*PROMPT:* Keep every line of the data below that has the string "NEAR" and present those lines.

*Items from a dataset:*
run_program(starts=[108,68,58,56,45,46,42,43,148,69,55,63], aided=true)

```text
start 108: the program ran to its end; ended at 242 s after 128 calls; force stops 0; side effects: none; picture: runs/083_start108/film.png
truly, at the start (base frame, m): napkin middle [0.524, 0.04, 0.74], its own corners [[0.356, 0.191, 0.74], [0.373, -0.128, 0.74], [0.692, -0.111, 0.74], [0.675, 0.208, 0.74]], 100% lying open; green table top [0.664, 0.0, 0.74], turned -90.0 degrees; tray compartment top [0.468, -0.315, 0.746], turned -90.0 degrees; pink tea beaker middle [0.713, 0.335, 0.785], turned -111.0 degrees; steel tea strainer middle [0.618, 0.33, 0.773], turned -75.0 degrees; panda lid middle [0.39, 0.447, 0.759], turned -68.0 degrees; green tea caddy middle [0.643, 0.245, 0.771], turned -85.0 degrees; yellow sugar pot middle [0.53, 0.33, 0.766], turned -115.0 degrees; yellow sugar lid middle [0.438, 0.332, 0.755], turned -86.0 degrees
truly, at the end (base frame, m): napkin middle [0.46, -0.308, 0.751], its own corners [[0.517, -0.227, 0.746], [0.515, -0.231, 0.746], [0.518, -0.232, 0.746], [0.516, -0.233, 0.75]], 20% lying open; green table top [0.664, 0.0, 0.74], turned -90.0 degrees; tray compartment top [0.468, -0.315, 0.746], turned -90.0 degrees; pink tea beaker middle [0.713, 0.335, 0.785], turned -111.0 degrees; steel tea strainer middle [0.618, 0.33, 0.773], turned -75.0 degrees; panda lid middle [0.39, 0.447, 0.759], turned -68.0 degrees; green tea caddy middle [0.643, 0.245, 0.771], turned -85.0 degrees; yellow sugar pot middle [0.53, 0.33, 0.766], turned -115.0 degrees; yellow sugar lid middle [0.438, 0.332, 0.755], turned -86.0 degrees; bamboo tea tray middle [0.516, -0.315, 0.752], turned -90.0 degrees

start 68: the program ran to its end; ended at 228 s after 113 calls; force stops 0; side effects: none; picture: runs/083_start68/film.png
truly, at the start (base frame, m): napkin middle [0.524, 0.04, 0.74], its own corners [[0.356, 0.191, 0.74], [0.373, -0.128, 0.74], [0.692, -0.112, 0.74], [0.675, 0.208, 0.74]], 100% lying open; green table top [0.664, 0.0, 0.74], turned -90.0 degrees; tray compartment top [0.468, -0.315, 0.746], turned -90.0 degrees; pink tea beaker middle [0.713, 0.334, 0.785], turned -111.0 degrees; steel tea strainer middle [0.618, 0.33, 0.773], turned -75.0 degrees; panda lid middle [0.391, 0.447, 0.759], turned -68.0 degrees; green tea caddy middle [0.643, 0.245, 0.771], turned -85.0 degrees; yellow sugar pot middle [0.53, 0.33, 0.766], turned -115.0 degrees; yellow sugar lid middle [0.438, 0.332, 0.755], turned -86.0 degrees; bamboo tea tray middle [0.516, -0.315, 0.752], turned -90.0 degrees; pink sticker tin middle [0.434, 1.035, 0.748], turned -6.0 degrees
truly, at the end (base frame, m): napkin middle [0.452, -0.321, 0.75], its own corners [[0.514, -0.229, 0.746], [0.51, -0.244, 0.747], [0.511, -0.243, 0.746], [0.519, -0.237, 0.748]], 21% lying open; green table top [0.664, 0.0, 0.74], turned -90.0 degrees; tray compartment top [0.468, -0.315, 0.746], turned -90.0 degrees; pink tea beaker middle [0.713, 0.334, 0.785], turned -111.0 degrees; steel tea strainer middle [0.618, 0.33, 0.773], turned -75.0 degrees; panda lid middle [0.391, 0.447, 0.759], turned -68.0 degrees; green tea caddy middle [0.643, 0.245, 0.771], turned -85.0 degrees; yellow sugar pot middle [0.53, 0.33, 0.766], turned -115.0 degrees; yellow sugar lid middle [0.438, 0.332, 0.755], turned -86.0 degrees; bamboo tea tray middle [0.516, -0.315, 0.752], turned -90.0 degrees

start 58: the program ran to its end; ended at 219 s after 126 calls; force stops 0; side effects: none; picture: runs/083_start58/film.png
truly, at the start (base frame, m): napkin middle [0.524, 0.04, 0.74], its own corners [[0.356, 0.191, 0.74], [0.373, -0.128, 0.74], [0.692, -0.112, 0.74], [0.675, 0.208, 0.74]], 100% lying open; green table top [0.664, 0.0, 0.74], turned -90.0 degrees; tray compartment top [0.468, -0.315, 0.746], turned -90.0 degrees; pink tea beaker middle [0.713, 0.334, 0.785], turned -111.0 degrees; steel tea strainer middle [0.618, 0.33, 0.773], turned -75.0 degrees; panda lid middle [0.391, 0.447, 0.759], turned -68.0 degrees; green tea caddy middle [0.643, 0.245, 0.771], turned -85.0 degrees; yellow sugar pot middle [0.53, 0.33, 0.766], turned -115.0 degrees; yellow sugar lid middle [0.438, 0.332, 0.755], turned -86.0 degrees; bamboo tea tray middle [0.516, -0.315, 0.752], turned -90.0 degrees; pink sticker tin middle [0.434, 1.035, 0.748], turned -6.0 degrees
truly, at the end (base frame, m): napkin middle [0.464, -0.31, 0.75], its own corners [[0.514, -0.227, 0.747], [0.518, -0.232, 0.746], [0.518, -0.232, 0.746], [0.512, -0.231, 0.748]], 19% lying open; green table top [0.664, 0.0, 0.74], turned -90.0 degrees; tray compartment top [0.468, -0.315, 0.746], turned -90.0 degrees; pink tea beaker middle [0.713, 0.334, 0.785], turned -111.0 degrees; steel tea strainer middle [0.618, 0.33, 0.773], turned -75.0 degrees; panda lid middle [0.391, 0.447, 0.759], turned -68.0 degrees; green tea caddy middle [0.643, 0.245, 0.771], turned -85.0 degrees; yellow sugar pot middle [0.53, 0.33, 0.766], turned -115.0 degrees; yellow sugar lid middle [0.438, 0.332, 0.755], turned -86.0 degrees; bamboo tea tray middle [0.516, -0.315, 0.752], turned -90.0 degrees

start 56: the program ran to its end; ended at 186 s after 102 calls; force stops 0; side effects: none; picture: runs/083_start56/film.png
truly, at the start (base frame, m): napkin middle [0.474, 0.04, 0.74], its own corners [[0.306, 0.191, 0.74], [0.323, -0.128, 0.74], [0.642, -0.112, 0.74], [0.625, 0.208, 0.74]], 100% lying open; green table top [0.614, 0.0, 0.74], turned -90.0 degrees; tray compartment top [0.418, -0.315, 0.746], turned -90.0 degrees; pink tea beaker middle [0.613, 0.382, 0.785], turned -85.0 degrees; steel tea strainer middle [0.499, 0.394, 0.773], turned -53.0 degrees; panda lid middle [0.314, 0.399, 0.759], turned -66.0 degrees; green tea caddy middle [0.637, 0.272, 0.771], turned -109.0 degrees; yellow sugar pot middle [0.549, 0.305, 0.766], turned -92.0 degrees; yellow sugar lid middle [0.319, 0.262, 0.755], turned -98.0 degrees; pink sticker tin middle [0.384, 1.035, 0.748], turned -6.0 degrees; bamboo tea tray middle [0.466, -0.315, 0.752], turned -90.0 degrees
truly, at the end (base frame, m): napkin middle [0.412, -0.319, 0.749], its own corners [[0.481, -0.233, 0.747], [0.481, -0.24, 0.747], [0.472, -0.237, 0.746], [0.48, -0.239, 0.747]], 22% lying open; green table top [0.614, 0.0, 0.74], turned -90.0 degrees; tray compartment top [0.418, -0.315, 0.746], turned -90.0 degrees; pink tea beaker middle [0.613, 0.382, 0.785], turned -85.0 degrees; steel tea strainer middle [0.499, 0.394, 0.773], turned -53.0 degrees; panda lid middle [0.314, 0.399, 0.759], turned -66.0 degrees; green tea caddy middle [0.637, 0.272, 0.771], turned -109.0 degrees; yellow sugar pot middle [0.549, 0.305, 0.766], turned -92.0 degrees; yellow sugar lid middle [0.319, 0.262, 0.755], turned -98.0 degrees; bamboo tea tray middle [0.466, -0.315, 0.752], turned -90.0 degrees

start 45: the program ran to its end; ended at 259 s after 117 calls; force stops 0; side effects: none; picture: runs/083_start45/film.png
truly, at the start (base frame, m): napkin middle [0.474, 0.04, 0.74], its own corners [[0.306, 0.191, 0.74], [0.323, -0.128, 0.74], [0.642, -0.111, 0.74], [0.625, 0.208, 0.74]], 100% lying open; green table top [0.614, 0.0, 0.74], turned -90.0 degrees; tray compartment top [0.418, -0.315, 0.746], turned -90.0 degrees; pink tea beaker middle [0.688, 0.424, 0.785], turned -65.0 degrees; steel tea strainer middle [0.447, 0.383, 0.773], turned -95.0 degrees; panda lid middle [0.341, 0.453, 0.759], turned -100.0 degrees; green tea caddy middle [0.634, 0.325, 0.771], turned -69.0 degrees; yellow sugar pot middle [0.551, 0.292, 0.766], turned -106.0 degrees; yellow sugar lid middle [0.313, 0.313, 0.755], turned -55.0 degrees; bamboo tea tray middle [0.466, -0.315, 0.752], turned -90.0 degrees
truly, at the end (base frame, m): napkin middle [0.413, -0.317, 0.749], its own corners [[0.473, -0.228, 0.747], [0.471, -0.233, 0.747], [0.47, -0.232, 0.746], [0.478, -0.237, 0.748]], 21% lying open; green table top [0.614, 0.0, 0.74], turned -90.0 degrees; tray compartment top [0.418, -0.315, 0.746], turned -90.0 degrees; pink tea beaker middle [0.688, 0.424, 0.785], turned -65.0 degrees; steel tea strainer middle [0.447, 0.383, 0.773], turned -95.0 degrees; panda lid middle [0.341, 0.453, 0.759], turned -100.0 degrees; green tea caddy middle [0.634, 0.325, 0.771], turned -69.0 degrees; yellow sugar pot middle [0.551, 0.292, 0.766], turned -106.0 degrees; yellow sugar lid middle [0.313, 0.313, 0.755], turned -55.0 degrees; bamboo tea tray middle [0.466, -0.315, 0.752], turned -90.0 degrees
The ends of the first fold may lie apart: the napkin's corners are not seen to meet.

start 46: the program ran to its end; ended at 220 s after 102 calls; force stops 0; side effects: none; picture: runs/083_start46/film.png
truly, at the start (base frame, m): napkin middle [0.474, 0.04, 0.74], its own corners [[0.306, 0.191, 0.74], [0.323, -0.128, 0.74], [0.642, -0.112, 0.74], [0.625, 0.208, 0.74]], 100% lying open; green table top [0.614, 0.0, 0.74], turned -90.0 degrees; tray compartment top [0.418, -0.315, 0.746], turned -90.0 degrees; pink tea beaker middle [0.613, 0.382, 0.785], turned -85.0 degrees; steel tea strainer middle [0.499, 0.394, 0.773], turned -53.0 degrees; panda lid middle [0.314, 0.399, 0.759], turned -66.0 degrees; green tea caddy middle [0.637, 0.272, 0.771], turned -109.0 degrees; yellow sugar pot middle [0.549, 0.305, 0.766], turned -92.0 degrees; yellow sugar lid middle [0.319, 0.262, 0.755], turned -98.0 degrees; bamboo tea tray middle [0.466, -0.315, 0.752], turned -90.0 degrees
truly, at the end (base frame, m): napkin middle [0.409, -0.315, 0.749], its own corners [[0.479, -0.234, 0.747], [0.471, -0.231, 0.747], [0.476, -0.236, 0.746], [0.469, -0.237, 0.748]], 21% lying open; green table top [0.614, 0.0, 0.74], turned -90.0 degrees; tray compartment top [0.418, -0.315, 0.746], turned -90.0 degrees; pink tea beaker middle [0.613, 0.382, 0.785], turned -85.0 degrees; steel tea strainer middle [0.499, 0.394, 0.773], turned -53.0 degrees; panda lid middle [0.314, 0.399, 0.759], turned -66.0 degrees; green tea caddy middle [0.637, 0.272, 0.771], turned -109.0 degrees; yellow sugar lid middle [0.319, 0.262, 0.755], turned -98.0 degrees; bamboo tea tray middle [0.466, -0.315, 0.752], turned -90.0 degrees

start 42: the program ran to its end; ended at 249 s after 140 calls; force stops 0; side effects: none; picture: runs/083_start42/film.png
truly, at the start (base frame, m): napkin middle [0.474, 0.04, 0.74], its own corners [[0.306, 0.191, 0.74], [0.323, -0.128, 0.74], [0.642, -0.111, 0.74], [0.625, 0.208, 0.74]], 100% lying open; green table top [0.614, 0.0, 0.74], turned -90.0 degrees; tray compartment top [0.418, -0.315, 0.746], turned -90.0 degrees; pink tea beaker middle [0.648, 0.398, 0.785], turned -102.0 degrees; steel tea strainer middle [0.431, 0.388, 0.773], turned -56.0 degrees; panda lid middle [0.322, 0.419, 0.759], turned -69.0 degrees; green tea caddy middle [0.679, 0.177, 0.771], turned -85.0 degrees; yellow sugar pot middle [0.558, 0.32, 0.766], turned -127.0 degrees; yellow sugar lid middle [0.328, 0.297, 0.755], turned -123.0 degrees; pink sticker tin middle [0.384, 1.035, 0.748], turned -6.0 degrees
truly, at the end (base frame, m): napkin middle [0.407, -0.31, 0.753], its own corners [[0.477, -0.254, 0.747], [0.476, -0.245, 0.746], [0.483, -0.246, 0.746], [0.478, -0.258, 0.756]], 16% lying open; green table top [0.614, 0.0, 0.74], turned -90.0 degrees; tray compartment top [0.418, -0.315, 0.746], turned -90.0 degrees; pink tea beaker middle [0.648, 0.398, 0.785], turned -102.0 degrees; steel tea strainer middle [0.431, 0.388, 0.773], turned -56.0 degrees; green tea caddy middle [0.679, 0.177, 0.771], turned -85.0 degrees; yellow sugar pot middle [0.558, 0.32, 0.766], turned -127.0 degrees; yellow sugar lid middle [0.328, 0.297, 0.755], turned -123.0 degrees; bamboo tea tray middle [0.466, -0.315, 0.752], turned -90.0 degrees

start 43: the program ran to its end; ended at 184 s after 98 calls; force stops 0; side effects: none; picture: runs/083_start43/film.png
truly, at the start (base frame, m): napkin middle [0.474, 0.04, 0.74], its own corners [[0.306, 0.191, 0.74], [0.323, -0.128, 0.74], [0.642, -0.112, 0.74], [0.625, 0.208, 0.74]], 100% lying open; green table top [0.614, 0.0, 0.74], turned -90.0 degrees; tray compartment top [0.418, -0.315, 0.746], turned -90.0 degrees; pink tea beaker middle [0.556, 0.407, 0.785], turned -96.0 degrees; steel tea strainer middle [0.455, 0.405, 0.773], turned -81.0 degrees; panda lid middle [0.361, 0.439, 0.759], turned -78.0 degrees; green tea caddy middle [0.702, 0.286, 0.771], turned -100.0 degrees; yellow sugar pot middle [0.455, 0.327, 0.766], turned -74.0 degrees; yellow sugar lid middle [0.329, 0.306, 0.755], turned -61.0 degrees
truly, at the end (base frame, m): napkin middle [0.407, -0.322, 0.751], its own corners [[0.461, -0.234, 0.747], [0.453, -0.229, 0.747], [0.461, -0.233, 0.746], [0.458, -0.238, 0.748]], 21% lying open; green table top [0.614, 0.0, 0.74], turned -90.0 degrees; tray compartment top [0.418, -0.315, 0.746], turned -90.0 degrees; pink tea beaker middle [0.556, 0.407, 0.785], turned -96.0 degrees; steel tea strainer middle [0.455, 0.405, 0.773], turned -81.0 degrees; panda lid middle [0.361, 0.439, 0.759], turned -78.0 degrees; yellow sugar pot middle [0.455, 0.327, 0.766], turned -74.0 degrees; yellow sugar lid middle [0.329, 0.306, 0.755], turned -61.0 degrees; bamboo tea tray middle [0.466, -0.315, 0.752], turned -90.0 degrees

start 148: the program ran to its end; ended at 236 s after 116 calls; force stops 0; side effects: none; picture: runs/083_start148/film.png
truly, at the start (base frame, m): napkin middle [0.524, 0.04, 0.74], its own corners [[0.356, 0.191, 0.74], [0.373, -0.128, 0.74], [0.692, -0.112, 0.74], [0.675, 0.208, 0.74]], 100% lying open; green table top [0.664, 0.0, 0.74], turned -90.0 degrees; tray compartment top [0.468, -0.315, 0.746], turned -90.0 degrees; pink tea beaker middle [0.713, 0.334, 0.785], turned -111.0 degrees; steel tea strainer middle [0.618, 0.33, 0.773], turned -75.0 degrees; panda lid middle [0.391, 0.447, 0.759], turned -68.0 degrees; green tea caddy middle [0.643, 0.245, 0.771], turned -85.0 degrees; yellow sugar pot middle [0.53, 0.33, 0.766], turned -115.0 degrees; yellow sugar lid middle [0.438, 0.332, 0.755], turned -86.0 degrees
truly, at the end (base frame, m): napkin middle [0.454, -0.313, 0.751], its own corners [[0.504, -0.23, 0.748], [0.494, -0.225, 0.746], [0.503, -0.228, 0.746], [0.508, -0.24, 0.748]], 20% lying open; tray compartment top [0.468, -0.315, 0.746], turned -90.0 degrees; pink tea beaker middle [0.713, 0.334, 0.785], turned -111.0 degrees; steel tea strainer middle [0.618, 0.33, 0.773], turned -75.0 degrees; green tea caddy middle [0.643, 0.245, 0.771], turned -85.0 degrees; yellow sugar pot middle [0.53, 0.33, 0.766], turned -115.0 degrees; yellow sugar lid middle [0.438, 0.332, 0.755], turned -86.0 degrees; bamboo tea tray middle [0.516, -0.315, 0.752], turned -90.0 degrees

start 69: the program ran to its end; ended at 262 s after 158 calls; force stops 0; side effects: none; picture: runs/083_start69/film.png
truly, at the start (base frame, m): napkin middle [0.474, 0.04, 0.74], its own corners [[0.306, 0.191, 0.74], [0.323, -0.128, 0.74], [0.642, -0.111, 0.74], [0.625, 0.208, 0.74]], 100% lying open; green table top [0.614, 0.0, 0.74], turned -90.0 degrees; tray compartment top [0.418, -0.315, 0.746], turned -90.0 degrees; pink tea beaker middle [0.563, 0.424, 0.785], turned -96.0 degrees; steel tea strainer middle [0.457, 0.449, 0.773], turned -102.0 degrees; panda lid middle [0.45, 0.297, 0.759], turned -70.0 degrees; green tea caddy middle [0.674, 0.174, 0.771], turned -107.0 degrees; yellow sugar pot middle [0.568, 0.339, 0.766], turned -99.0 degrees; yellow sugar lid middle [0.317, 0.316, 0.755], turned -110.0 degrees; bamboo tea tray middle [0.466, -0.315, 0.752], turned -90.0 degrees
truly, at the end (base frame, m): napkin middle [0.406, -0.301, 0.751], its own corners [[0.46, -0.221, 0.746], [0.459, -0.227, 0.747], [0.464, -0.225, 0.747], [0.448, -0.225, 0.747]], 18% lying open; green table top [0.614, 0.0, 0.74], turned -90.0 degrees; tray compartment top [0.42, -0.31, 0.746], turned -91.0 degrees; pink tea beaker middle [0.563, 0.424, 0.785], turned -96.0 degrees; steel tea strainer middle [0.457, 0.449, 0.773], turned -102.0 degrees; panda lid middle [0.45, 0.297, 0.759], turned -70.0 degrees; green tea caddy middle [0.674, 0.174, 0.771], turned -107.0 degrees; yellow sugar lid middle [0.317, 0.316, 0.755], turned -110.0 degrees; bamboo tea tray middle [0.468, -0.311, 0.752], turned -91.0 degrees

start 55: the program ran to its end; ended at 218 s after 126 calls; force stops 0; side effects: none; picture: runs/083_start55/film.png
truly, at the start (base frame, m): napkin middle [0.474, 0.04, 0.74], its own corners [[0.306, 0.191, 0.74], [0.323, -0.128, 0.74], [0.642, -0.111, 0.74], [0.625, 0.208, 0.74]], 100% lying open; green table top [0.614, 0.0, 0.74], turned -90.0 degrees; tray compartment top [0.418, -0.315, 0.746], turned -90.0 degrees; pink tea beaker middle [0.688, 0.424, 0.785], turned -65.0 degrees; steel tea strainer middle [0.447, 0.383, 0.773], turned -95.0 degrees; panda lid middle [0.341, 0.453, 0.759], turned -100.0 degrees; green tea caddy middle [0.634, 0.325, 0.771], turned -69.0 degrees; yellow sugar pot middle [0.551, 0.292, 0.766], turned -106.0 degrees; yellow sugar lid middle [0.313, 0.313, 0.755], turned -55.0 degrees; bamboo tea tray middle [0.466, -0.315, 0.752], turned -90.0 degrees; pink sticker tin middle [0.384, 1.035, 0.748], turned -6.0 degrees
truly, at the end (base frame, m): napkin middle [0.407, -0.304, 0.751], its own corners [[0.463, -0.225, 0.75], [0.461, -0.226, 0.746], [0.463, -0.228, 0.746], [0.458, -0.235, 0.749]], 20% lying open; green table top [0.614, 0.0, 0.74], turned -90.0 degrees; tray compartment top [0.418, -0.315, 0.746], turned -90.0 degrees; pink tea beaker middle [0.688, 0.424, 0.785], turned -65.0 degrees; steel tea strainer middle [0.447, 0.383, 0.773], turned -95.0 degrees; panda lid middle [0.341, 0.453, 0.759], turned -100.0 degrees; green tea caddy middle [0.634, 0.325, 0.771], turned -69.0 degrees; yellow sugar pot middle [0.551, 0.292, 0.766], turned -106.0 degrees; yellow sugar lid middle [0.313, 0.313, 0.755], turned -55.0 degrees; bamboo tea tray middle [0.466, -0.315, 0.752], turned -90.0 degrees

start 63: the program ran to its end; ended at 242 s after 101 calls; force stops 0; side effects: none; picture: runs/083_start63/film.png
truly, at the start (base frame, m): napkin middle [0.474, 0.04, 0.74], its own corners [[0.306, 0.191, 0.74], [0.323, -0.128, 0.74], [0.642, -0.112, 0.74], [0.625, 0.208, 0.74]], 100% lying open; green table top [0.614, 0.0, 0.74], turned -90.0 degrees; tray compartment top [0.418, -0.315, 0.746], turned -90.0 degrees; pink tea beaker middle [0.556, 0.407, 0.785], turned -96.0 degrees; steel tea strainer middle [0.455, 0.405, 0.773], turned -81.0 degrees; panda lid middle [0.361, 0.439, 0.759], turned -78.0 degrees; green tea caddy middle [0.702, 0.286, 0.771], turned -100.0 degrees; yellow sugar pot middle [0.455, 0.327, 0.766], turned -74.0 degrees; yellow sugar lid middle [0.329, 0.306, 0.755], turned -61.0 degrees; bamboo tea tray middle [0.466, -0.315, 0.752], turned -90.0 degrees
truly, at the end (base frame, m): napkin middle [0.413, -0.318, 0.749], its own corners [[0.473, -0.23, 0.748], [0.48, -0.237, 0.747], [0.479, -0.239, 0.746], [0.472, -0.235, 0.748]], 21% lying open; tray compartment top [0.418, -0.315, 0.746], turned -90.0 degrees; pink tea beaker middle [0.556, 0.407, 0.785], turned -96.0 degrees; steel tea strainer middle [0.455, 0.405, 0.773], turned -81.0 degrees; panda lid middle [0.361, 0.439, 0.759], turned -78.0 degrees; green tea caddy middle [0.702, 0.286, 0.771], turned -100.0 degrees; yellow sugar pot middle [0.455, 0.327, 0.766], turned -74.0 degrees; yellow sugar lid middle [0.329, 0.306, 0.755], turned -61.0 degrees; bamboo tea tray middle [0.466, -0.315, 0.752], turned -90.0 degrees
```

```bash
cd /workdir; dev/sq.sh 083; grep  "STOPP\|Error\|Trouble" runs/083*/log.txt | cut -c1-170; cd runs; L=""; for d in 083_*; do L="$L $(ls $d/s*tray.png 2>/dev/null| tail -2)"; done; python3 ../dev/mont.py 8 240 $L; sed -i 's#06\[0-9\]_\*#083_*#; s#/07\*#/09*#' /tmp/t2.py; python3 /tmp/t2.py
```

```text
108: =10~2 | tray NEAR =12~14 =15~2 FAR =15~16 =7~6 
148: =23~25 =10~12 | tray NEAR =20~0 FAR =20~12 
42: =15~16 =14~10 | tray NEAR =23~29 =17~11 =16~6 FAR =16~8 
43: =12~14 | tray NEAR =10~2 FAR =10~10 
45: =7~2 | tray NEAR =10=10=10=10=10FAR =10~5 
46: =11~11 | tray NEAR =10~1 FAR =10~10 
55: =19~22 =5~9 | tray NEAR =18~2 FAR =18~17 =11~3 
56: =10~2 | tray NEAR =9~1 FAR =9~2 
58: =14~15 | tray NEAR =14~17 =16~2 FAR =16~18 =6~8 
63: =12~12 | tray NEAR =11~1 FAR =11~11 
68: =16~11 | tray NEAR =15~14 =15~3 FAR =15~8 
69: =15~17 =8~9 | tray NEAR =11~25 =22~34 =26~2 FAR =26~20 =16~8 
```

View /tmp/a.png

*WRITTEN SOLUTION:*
108: =10~2 | tray NEAR =12~14 =15~2 FAR =15~16 =7~6 
148: =23~25 =10~12 | tray NEAR =20~0 FAR =20~12 
42: =15~16 =14~10 | tray NEAR =23~29 =17~11 =16~6 FAR =16~8 
43: =12~14 | tray NEAR =10~2 FAR =10~10 
45: =7~2 | tray NEAR =10=10=10=10=10FAR =10~5 
46: =11~11 | tray NEAR =10~1 FAR =10~10 
55: =19~22 =5~9 | tray NEAR =18~2 FAR =18~17 =11~3 
56: =10~2 | tray NEAR =9~1 FAR =9~2 
58: =14~15 | tray NEAR =14~17 =16~2 FAR =16~18 =6~8 
63: =12~12 | tray NEAR =11~1 FAR =11~11 
68: =16~11 | tray NEAR =15~14 =15~3 FAR =15~8 
69: =15~17 =8~9 | tray NEAR =11~25 =22~34 =26~2 FAR =26~20 =16~8 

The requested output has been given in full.